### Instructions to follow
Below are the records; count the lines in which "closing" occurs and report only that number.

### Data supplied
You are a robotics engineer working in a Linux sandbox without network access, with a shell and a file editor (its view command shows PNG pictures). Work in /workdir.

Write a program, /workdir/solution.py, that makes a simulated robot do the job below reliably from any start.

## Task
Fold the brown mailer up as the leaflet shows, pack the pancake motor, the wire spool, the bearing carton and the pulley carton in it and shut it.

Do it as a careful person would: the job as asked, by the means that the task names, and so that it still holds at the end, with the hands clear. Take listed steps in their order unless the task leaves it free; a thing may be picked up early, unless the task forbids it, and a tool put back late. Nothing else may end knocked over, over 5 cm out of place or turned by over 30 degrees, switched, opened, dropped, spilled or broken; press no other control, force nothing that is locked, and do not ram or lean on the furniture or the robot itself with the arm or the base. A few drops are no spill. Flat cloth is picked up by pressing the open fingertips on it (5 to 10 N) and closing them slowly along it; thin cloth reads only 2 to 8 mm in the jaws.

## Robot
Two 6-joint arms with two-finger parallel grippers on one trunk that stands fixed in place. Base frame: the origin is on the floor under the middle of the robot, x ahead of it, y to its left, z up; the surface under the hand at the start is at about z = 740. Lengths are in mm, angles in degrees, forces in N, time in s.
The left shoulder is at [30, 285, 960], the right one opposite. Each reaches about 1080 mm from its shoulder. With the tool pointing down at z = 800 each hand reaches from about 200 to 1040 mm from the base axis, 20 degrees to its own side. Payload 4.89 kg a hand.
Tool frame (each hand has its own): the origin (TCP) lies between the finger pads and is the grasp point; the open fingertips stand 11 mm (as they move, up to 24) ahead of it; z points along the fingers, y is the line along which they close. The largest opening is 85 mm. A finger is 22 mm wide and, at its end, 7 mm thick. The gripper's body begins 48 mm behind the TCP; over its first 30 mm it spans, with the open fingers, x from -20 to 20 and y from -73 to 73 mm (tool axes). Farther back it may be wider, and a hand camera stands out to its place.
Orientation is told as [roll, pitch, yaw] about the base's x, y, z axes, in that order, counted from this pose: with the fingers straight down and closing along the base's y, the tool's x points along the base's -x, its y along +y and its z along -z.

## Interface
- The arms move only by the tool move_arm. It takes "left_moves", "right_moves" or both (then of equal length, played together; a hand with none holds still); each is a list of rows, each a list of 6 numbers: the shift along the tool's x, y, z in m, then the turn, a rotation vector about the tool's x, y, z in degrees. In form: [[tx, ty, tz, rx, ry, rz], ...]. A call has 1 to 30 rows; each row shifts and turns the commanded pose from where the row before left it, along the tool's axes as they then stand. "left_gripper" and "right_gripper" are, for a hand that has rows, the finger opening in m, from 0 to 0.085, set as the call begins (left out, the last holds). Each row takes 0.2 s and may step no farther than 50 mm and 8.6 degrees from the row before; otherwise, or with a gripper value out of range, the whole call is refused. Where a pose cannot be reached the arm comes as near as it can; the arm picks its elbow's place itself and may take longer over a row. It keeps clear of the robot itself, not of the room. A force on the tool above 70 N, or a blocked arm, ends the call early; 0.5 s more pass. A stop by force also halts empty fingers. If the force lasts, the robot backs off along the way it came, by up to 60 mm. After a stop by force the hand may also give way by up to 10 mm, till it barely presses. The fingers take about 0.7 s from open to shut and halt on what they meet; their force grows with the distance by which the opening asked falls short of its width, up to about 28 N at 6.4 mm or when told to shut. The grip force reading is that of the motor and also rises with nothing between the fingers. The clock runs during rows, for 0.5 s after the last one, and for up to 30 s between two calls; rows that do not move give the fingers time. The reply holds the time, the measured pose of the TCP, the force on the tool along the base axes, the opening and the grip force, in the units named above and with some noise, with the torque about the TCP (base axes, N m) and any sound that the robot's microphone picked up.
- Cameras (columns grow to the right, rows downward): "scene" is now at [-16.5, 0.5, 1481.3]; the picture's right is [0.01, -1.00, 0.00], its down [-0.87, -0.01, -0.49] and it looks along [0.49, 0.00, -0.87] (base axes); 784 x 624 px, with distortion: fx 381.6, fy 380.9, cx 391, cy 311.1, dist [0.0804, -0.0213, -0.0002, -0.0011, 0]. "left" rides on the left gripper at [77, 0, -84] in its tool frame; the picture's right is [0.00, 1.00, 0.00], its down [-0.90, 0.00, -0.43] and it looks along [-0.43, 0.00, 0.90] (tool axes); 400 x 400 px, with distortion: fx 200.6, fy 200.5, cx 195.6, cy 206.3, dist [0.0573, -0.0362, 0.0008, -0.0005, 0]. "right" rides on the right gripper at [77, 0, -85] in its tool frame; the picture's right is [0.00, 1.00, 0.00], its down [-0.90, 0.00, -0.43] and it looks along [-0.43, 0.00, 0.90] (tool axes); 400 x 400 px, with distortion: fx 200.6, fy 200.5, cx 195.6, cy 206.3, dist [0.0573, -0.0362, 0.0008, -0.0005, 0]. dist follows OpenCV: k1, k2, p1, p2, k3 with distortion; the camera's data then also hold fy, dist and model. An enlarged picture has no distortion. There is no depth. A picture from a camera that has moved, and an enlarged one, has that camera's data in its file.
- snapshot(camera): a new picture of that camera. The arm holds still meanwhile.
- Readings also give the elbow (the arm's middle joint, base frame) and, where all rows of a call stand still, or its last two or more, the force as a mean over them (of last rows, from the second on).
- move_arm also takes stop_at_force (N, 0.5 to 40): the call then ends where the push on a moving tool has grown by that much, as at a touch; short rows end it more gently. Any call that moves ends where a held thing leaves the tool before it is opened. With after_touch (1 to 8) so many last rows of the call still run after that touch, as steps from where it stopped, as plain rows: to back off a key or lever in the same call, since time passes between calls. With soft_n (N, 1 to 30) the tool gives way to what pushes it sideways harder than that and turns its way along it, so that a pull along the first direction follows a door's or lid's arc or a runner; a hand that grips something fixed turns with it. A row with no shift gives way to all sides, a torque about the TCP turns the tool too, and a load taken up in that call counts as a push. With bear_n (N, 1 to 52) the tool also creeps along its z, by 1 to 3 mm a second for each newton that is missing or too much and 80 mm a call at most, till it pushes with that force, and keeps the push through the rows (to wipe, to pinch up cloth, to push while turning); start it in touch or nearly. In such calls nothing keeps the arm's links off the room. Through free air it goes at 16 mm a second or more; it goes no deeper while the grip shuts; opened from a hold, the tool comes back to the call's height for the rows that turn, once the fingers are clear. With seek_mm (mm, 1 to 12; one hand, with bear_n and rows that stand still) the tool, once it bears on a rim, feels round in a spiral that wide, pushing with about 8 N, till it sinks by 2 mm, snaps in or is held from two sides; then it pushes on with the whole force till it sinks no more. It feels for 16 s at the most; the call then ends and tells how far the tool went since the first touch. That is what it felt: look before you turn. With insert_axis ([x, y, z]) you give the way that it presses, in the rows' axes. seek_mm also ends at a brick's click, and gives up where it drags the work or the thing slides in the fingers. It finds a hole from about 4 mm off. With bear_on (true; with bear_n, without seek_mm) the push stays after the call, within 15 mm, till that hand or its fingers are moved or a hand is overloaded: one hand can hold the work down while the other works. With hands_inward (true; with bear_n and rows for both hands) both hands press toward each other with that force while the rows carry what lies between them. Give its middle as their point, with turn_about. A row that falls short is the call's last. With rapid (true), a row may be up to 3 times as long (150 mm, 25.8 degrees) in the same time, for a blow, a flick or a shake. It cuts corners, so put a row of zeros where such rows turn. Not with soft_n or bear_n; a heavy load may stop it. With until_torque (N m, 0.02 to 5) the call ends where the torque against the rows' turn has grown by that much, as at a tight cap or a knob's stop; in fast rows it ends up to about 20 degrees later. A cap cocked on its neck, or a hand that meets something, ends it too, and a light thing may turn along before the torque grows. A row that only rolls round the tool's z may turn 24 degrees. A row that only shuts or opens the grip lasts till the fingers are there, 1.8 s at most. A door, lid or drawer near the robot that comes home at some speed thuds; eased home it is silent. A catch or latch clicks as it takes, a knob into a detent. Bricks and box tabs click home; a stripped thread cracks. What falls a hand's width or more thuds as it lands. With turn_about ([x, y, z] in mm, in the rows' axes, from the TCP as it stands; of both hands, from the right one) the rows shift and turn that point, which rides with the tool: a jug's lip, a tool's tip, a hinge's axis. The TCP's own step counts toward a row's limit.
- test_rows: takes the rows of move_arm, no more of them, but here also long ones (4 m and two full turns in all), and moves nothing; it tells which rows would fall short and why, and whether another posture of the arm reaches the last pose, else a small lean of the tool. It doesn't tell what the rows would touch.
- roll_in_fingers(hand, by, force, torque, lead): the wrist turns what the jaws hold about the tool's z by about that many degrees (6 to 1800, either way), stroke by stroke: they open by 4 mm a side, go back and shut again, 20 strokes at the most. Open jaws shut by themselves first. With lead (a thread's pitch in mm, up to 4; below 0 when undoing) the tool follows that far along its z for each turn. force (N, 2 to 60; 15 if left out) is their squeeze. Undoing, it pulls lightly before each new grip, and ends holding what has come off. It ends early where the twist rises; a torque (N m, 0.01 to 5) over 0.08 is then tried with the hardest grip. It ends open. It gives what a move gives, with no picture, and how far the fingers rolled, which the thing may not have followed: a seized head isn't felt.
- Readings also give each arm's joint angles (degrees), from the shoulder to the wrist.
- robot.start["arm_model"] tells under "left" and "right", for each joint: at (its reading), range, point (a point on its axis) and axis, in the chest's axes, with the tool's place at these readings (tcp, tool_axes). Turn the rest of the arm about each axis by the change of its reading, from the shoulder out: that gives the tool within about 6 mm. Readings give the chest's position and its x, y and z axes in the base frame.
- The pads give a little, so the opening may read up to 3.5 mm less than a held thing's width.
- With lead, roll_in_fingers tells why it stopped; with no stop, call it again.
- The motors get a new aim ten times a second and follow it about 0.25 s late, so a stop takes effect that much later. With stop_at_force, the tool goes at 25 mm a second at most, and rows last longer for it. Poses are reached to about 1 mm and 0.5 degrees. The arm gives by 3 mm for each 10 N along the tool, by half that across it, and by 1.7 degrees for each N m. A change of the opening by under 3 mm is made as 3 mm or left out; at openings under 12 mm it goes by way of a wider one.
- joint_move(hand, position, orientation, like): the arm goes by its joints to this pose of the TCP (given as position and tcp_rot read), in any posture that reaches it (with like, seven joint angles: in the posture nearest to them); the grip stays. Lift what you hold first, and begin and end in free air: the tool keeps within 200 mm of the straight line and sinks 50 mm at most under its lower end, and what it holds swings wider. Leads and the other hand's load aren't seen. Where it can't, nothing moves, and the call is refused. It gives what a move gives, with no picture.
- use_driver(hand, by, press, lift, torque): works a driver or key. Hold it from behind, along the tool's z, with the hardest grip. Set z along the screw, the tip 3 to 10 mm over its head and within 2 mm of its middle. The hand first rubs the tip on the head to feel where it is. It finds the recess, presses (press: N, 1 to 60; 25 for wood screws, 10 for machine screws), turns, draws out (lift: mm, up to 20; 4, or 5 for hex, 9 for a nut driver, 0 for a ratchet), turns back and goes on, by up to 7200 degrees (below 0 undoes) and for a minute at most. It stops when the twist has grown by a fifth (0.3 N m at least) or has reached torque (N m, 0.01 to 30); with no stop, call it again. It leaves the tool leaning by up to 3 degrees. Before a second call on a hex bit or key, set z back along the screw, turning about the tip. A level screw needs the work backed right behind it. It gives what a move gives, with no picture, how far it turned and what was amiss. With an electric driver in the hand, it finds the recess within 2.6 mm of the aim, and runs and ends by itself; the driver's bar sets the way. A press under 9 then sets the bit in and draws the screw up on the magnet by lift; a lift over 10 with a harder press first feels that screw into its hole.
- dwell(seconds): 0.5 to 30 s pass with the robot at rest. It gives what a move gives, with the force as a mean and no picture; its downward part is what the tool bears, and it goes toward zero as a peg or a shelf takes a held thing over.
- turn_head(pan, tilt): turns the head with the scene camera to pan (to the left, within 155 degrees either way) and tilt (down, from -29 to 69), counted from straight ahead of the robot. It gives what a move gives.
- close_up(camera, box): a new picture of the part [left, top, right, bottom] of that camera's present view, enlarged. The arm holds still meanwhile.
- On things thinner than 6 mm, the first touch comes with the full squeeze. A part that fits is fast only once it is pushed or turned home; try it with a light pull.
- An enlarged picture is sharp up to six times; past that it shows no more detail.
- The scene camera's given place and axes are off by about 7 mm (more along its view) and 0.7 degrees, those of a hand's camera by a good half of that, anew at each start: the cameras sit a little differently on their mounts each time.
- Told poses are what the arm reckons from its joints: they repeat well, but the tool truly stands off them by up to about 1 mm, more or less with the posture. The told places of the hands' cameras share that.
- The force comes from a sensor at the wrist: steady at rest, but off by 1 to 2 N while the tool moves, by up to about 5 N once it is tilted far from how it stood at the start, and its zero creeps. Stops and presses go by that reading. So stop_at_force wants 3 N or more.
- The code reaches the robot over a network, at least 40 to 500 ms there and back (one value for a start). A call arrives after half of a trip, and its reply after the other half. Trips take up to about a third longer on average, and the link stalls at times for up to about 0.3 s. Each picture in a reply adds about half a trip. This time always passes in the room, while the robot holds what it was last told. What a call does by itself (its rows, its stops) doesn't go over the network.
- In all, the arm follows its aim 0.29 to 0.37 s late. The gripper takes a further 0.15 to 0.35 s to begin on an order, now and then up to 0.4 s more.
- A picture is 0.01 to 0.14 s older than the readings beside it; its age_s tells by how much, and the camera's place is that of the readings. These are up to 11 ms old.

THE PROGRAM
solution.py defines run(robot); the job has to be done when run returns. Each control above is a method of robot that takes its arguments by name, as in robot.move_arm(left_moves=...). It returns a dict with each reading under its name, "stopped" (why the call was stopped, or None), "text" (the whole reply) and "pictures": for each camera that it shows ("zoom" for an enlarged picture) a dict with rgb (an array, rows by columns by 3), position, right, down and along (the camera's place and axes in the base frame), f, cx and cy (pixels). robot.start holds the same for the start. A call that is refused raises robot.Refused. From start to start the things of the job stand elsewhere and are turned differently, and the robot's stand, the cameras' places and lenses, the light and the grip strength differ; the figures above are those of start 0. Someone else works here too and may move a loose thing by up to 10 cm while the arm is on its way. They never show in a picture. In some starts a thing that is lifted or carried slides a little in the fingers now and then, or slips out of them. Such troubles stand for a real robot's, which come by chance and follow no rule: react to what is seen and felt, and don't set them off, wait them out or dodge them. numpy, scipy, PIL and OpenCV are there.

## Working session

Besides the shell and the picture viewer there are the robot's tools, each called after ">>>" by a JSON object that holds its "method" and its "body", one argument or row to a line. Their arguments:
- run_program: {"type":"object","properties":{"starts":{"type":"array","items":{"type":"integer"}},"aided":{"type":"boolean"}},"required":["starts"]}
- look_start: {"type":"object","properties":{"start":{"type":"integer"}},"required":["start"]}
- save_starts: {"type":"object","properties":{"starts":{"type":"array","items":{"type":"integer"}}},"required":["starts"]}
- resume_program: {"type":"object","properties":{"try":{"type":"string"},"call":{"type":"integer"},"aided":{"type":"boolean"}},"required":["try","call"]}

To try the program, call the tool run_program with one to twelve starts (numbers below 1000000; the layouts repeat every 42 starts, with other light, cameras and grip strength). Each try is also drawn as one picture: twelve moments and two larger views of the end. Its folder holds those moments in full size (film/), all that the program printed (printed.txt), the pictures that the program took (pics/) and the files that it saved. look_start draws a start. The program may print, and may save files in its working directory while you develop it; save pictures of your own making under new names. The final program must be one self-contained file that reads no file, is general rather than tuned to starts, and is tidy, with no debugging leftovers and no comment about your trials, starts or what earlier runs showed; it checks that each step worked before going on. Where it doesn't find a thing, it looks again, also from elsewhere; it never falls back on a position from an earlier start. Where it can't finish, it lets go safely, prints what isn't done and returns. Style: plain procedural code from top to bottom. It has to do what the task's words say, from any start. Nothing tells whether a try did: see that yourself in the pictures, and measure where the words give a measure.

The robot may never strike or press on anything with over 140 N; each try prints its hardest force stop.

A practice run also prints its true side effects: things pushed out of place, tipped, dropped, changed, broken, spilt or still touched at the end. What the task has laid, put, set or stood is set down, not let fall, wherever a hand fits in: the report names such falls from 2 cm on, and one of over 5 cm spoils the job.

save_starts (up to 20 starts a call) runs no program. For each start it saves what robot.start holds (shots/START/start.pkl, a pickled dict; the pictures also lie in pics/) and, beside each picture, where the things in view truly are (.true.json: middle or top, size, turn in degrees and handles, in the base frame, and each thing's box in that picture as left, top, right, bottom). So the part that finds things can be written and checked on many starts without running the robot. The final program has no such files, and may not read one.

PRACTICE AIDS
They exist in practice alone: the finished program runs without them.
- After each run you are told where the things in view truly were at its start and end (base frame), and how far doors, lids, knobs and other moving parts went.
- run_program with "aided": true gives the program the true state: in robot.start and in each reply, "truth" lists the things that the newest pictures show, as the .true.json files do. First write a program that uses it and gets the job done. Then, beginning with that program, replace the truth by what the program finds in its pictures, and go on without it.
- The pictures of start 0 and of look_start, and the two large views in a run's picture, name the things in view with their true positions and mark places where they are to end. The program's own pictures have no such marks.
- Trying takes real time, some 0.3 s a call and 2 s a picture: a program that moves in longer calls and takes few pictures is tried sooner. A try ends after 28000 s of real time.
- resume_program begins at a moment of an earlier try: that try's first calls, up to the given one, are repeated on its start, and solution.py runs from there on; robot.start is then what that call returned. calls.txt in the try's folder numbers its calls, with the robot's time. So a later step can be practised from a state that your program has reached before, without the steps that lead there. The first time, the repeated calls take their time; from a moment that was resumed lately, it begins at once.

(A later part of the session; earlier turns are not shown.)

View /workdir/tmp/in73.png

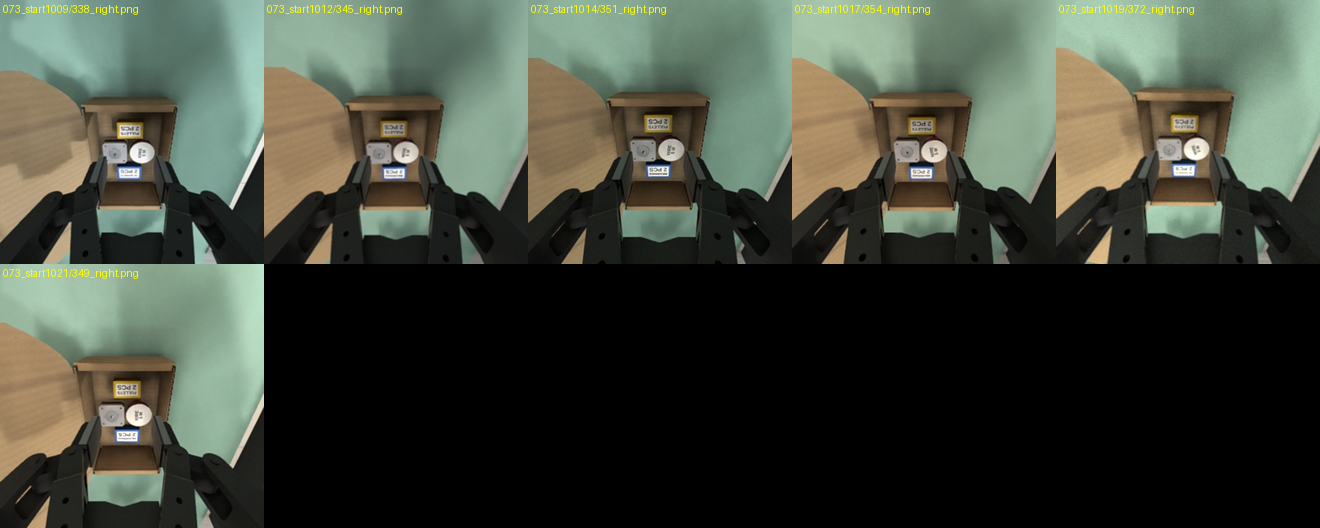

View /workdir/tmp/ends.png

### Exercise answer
2